His son, Neil Blaney, successfully contested one by-election to succeed his father and 14 subsequent general elections. He was a TD from 1948 to 1995 and a cabinet minister on several occasions.

Neil Blaney's brother, Harry Blaney, succeeded his brother Neil and was a TD in the 28th Dáil. Harry's son Niall Blaney was a TD in the 29th Dáil and the 30th Dáil.

Two of Neil Blaney's sons, MacDara and Eamonn, stood in the 2011 general election for New Vision.
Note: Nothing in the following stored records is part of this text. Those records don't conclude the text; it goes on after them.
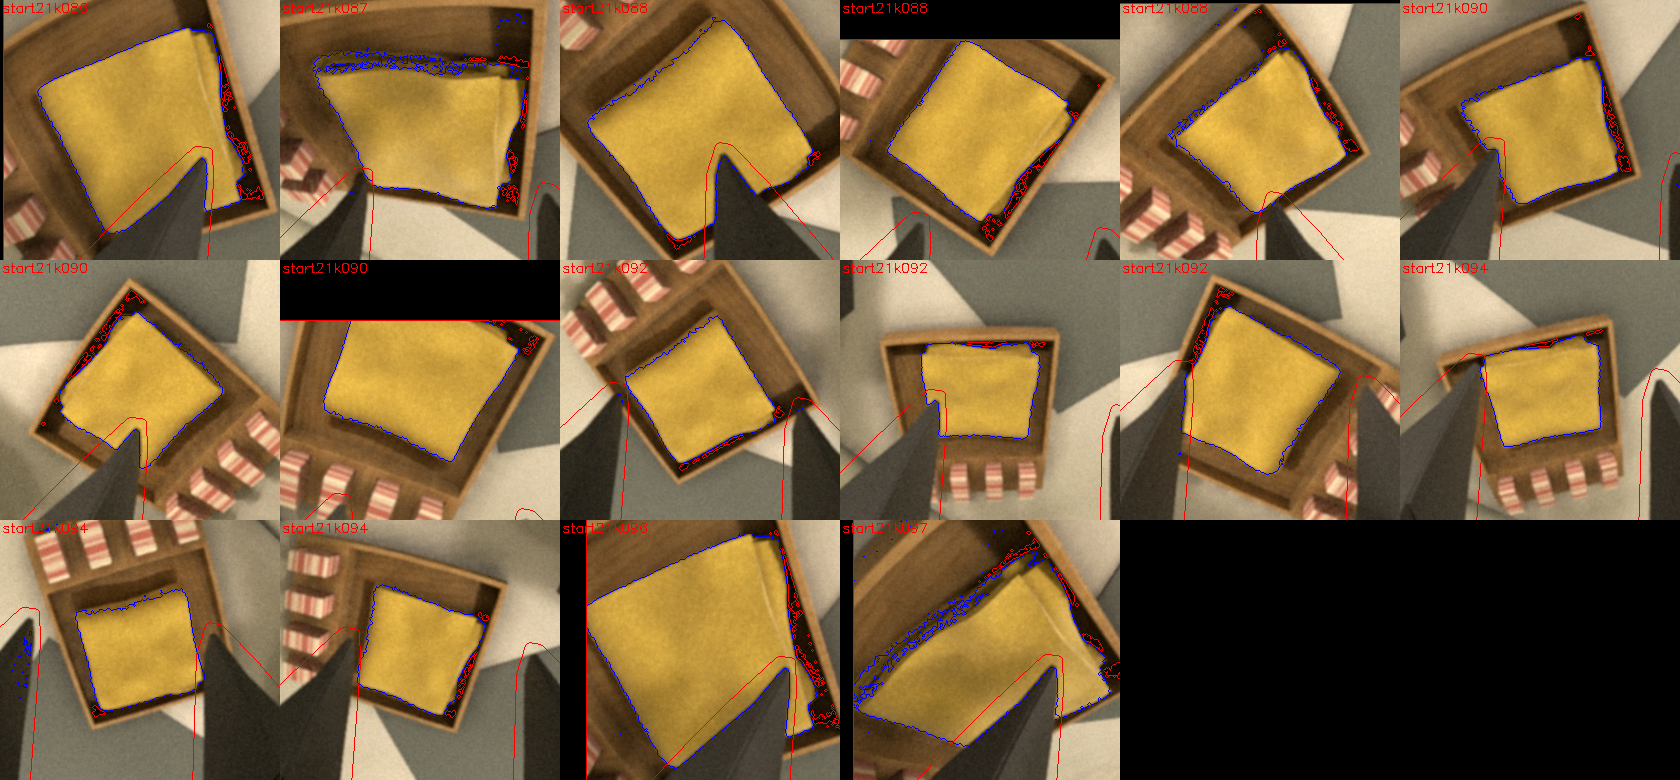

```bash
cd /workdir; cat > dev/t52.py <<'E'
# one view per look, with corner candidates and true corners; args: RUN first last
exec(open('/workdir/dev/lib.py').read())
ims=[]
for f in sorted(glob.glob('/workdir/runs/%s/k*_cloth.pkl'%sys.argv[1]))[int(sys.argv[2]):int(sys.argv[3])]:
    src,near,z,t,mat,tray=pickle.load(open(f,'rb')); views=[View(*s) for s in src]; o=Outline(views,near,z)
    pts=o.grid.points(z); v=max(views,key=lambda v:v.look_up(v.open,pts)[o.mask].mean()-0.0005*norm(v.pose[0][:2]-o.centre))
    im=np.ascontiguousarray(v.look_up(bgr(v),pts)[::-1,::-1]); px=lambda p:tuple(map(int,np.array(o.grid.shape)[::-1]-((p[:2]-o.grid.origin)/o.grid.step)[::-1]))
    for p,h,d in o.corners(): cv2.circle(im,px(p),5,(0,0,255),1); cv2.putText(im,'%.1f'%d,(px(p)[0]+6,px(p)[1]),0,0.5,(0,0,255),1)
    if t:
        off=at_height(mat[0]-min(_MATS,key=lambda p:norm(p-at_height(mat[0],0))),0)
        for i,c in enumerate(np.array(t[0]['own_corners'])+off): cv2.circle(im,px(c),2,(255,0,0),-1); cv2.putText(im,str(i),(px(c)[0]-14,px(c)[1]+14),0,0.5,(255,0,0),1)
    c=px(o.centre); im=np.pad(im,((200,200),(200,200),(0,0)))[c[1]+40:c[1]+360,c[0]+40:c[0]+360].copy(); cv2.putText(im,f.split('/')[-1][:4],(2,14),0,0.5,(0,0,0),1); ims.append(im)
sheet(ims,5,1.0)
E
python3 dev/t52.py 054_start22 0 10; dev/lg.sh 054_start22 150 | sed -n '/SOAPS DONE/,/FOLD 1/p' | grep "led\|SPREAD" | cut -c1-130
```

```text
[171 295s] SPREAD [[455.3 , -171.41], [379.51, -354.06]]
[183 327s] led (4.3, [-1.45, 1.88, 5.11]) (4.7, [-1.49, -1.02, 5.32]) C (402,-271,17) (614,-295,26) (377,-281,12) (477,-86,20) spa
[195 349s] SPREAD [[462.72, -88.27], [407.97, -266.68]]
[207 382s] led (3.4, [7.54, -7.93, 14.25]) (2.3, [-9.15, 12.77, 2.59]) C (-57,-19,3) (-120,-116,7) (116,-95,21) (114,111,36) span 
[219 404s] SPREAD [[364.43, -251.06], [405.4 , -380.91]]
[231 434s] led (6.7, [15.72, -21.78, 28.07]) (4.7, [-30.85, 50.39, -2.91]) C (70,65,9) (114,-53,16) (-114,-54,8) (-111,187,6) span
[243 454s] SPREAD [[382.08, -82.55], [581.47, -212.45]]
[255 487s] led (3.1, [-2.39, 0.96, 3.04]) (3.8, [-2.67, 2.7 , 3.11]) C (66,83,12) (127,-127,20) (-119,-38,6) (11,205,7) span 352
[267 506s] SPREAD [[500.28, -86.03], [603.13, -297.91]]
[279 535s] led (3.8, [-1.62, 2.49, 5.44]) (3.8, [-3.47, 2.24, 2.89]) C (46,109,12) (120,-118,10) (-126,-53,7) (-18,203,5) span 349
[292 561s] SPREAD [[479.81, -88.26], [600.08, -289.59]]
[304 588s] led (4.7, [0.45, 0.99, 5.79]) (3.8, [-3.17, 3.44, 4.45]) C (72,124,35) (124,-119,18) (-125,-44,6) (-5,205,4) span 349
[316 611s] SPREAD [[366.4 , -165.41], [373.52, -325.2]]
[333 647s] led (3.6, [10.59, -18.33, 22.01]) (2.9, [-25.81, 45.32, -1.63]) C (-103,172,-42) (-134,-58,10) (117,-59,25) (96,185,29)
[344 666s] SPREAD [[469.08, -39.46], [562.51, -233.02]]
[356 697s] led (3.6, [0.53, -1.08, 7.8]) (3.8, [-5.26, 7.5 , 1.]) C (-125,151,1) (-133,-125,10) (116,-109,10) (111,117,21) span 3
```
==Absorption by Fianna Fáil==
Following talks with Fianna Fáil in the middle of 2006, Independent Fianna Fáil reunited with "official" Fianna Fáil on 26 July following a formal application by Niall Blaney to join Fianna Fáil. The merger between the two organisations was opposed by other members of the Blaney family, including all seven children of Neil Blaney and his widow Eva who issued a damning press release prior to Niall Blaney's decision castigating the Fianna Fáil party and disassociating themselves from any so-called 'truce' with them.

==Other uses==
Jackie Healy-Rae, TD for Kerry South, ran under the banner of Independent Fianna Fáil, using the name on his posters and flyers as part of the canvass for the 2007 general election, although he had no connection to Neil Blaney's Independent Fianna Fáil.

Former Fianna Fáil Dublin City Councillor Tony Taaffe ran in the 1997 general election using the Independent Fianna Fáil banner but was not associated with Blaney's party.

In October 2021 former Fianna Fáil TD Marc MacSharry suggested he was considering reviving Independent Fianna Fáil.